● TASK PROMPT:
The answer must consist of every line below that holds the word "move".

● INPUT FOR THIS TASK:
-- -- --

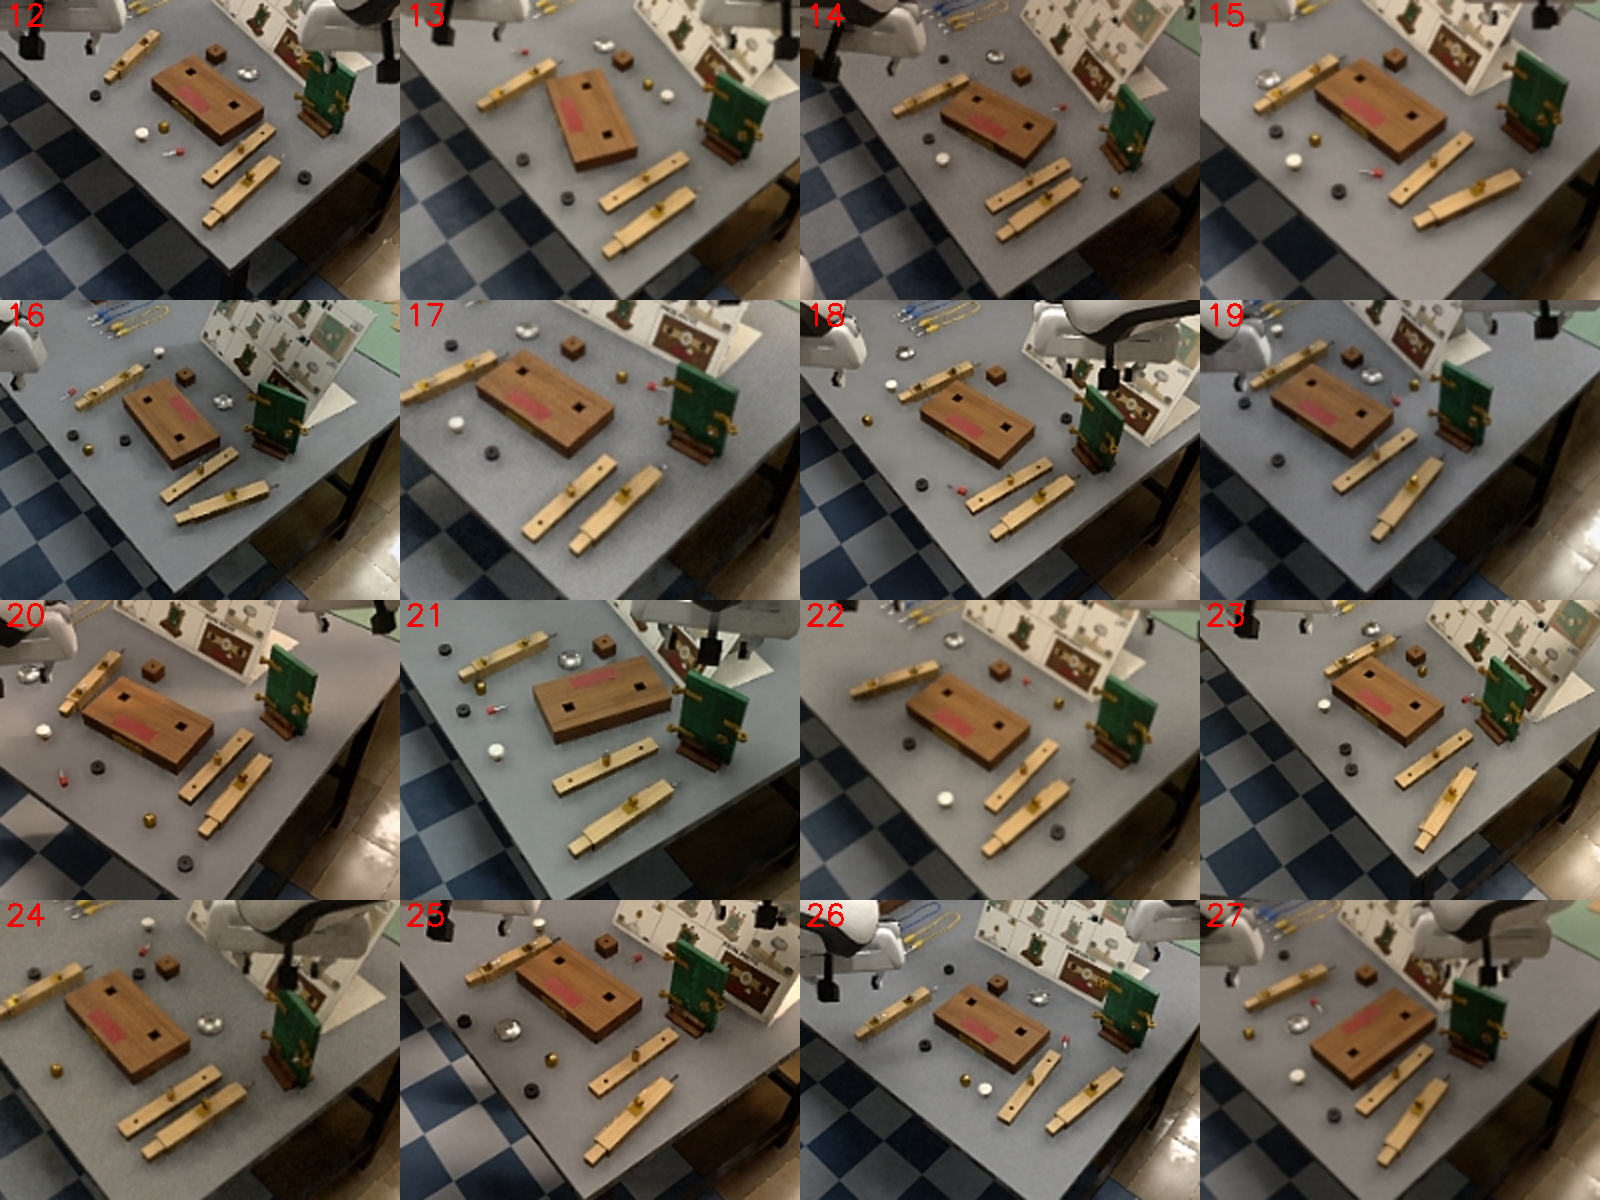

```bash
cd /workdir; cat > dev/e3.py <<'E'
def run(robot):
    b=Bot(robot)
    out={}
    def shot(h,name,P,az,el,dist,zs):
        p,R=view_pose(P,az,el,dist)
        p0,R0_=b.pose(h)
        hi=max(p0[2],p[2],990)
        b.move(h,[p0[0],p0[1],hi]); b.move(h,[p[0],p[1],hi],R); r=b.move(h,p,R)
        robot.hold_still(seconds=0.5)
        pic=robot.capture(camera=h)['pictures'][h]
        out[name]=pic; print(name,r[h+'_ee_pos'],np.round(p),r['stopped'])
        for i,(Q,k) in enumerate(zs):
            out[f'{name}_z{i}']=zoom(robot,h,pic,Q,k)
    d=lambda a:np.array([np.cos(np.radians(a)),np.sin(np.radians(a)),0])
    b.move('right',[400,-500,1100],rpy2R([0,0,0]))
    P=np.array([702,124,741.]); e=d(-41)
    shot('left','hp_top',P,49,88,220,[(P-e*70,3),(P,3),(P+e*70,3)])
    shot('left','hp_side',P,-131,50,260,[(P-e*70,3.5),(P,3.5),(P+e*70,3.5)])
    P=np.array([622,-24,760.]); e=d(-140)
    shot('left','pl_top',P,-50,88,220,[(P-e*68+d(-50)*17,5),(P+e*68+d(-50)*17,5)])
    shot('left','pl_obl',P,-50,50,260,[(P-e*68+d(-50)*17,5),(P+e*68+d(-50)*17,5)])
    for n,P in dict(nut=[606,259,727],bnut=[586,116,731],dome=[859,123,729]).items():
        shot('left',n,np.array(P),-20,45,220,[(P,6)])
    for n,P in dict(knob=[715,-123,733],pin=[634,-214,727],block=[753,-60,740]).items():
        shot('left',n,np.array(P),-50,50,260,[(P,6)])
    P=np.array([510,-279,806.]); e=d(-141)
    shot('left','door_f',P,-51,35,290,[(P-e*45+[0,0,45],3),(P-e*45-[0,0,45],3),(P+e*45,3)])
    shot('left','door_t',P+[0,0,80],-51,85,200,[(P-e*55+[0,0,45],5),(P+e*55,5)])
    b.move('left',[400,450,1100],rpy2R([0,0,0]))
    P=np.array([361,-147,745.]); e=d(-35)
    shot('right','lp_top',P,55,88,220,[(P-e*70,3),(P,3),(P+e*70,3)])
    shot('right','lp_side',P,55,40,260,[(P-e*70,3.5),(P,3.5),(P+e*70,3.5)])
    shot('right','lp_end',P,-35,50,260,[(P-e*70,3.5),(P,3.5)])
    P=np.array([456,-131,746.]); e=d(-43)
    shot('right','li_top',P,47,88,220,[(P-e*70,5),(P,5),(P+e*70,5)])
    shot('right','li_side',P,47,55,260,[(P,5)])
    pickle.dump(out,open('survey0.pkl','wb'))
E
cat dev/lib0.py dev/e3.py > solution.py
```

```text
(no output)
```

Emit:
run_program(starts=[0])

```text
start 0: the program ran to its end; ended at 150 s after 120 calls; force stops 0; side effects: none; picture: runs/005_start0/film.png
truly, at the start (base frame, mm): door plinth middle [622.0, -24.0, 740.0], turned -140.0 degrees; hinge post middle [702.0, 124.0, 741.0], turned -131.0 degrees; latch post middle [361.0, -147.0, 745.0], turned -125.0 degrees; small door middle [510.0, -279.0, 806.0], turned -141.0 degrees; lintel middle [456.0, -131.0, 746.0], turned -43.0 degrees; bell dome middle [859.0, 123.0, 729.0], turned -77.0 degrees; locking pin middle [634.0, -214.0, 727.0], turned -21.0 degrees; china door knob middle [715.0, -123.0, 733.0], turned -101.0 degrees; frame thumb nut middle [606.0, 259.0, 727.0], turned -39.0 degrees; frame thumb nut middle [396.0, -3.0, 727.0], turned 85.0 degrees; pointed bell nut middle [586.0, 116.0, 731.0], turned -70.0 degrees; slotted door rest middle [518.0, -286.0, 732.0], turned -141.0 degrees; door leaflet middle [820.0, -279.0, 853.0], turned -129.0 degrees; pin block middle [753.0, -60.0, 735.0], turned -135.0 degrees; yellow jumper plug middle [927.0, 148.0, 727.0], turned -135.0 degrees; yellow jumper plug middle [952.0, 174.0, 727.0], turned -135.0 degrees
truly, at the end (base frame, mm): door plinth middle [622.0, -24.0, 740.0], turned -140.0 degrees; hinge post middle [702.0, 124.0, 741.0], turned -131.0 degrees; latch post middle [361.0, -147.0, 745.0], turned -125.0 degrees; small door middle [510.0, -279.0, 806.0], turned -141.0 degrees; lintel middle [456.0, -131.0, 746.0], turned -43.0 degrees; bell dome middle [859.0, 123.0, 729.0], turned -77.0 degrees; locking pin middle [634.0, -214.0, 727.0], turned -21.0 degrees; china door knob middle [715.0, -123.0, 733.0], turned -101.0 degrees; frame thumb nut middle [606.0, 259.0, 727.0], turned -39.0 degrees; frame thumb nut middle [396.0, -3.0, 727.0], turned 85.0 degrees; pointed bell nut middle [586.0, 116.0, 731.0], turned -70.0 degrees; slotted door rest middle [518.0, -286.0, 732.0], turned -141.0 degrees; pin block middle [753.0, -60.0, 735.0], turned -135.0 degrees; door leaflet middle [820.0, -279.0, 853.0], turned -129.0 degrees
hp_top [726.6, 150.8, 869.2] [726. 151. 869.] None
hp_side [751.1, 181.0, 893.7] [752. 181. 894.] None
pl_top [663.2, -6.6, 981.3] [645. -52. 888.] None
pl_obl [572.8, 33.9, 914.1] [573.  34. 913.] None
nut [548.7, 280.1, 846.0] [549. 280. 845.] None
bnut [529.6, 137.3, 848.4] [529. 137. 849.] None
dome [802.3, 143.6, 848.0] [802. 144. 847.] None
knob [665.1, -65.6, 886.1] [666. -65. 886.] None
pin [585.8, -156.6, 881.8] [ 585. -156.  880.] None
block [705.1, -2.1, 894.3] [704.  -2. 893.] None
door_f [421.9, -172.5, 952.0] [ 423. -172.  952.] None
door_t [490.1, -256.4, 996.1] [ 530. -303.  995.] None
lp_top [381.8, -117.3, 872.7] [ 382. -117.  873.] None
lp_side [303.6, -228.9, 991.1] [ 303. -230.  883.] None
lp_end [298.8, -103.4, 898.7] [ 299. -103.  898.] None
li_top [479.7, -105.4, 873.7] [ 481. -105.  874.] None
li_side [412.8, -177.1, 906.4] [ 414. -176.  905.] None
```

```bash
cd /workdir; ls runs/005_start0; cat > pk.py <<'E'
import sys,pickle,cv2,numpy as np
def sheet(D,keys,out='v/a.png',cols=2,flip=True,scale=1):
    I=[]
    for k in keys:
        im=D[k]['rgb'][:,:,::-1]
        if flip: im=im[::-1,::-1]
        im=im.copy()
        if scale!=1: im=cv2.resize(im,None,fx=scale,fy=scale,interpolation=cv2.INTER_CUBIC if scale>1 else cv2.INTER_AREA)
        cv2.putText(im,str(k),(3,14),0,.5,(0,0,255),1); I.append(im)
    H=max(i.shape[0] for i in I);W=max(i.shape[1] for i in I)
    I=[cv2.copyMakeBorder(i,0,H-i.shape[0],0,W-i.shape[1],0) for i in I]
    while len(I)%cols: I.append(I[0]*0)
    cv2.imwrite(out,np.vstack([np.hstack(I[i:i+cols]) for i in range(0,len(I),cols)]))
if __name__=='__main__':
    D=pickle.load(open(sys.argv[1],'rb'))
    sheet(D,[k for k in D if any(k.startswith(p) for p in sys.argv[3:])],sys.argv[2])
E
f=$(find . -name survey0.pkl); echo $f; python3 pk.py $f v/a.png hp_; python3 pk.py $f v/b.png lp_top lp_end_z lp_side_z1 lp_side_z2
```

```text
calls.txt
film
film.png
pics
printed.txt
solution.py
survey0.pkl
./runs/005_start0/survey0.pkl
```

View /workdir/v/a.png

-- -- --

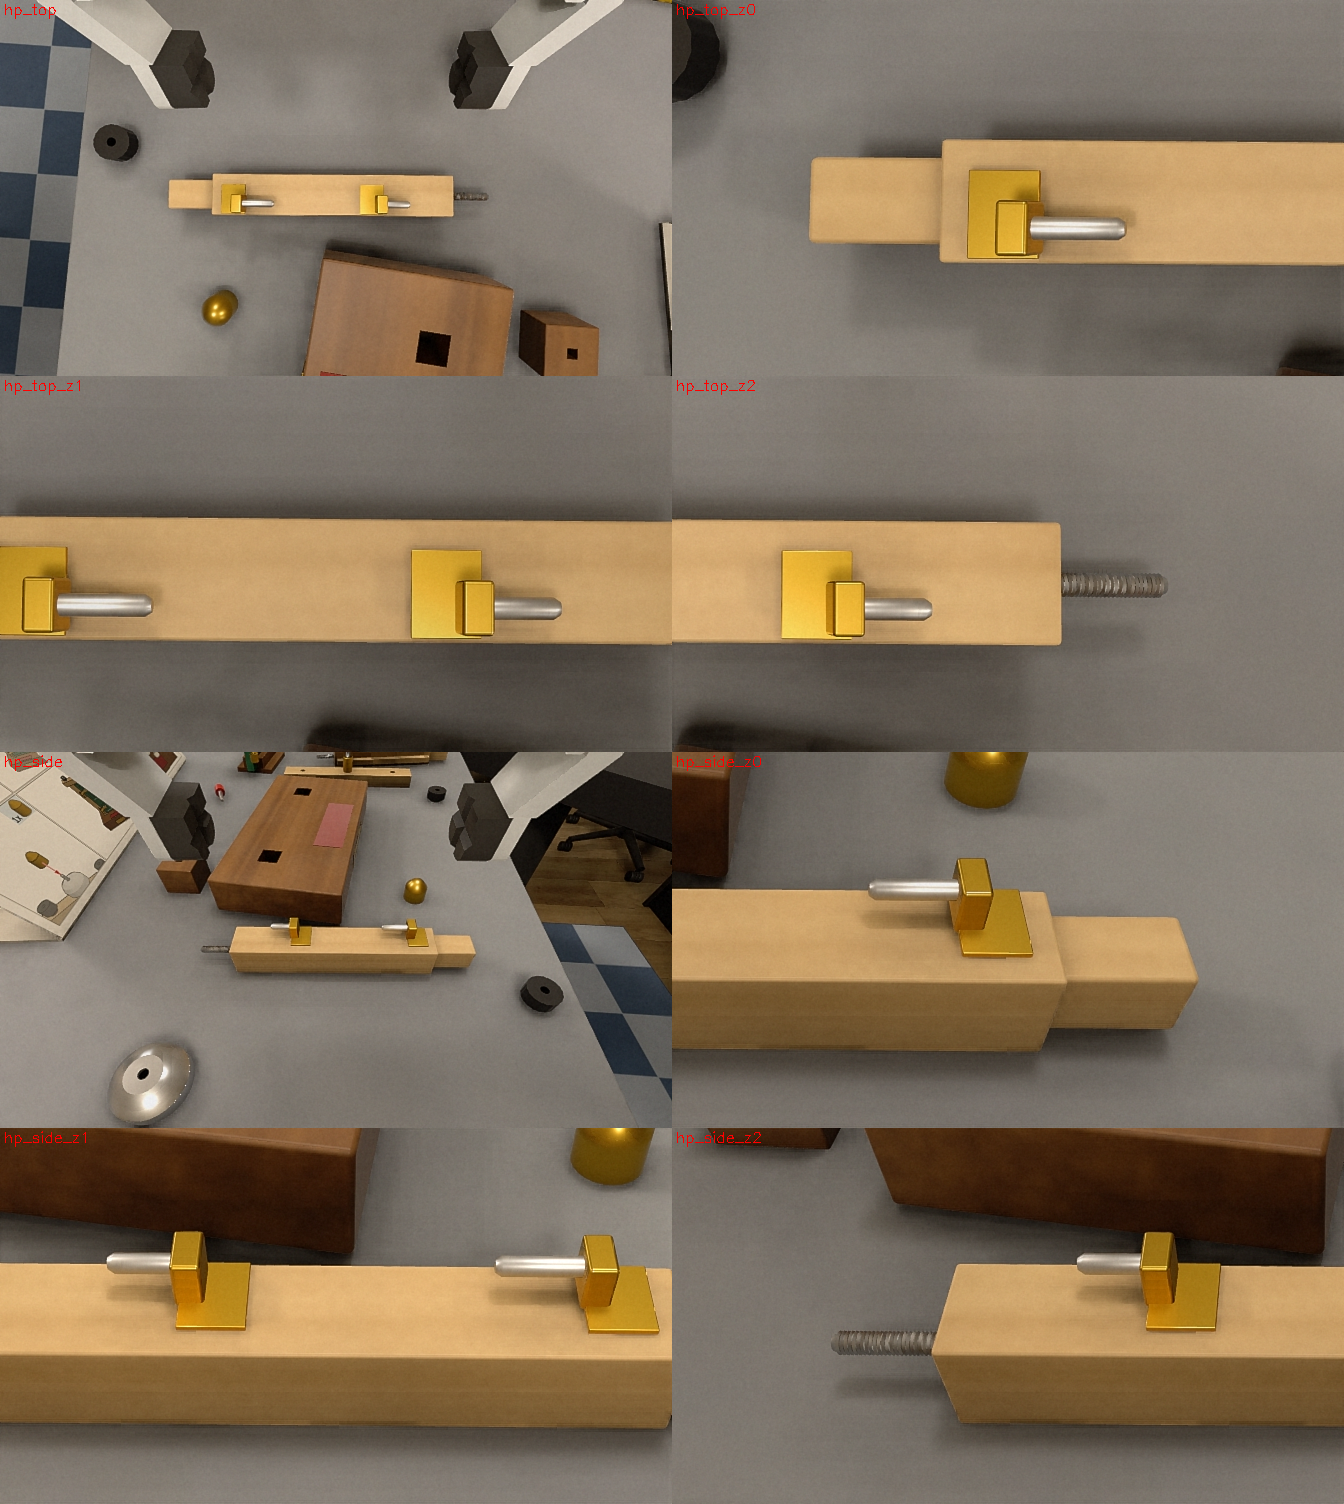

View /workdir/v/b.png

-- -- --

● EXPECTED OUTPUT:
        b.move(h,[p0[0],p0[1],hi]); b.move(h,[p[0],p[1],hi],R); r=b.move(h,p,R)
    b.move('right',[400,-500,1100],rpy2R([0,0,0]))
    b.move('left',[400,450,1100],rpy2R([0,0,0]))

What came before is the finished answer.